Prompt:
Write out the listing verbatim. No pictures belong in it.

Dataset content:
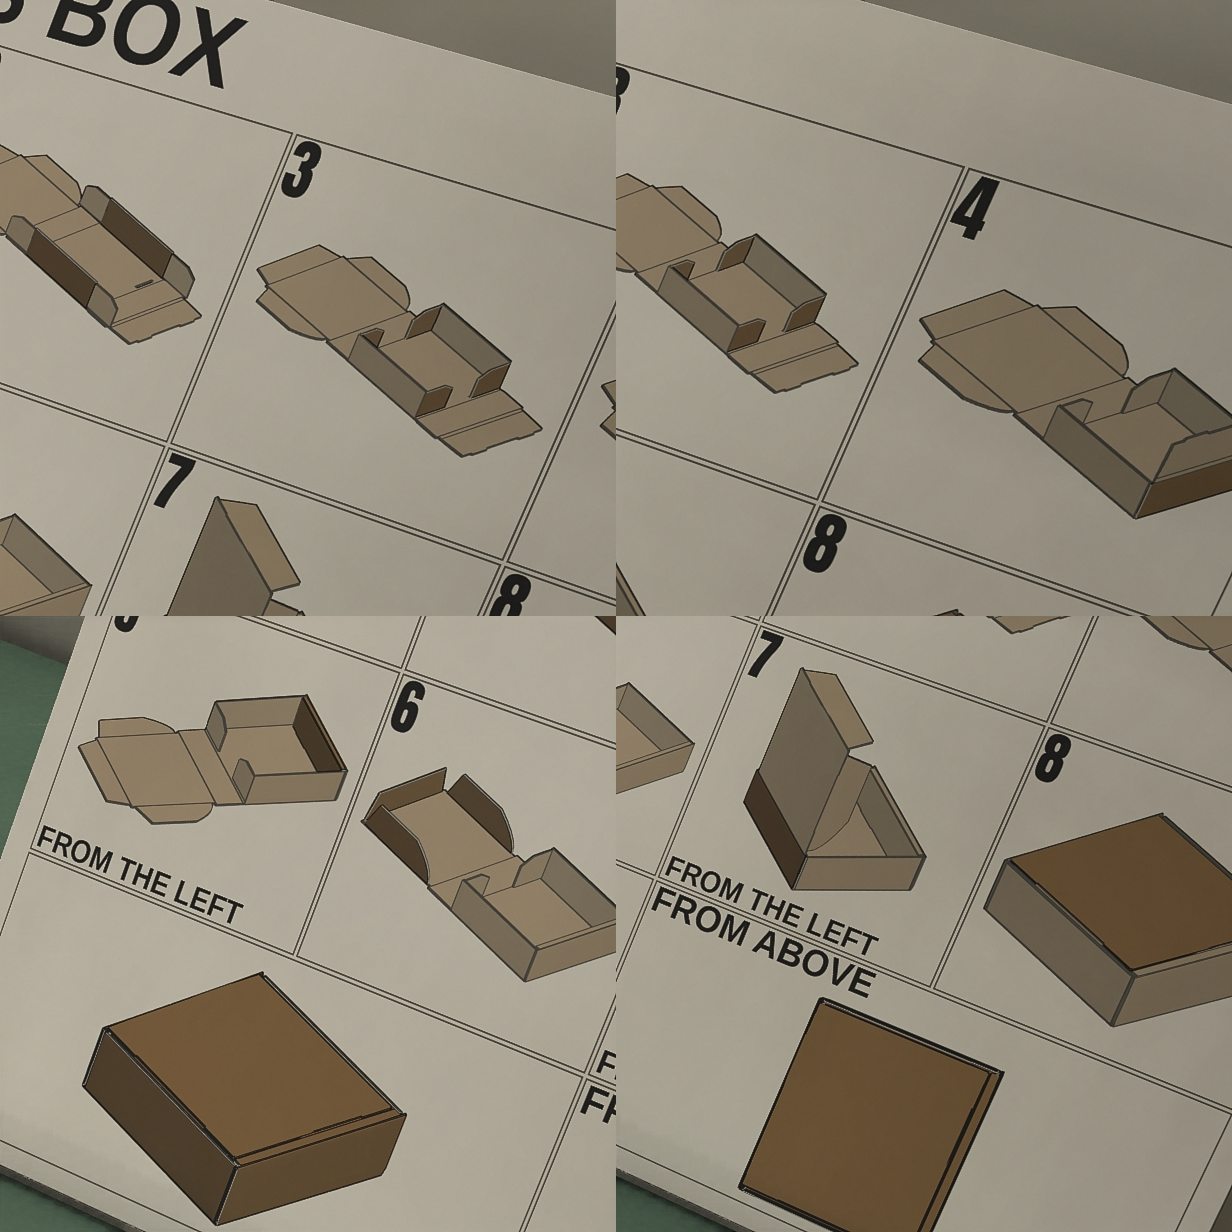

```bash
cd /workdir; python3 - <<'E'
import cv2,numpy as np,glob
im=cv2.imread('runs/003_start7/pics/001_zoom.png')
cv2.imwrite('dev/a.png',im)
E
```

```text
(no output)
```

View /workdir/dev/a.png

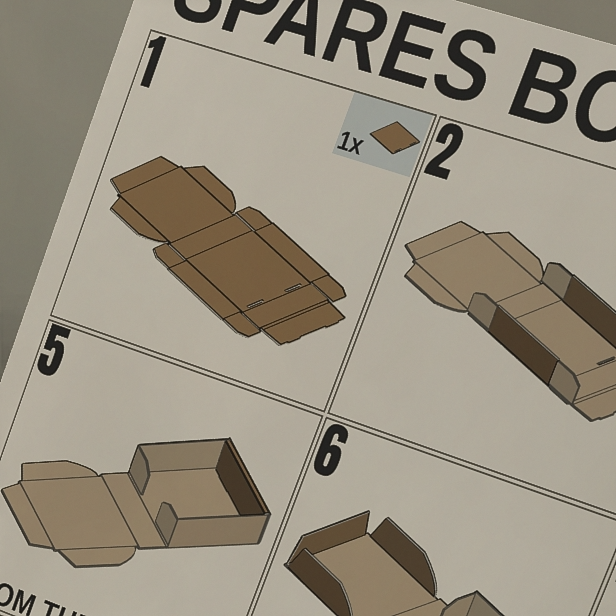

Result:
```bash
cd /workdir; python3 - <<'E'
import cv2,numpy as np,glob
im=cv2.imread('runs/003_start7/pics/001_zoom.png')
cv2.imwrite('dev/a.png',im)
E
```

```text
(no output)
```

View /workdir/dev/a.png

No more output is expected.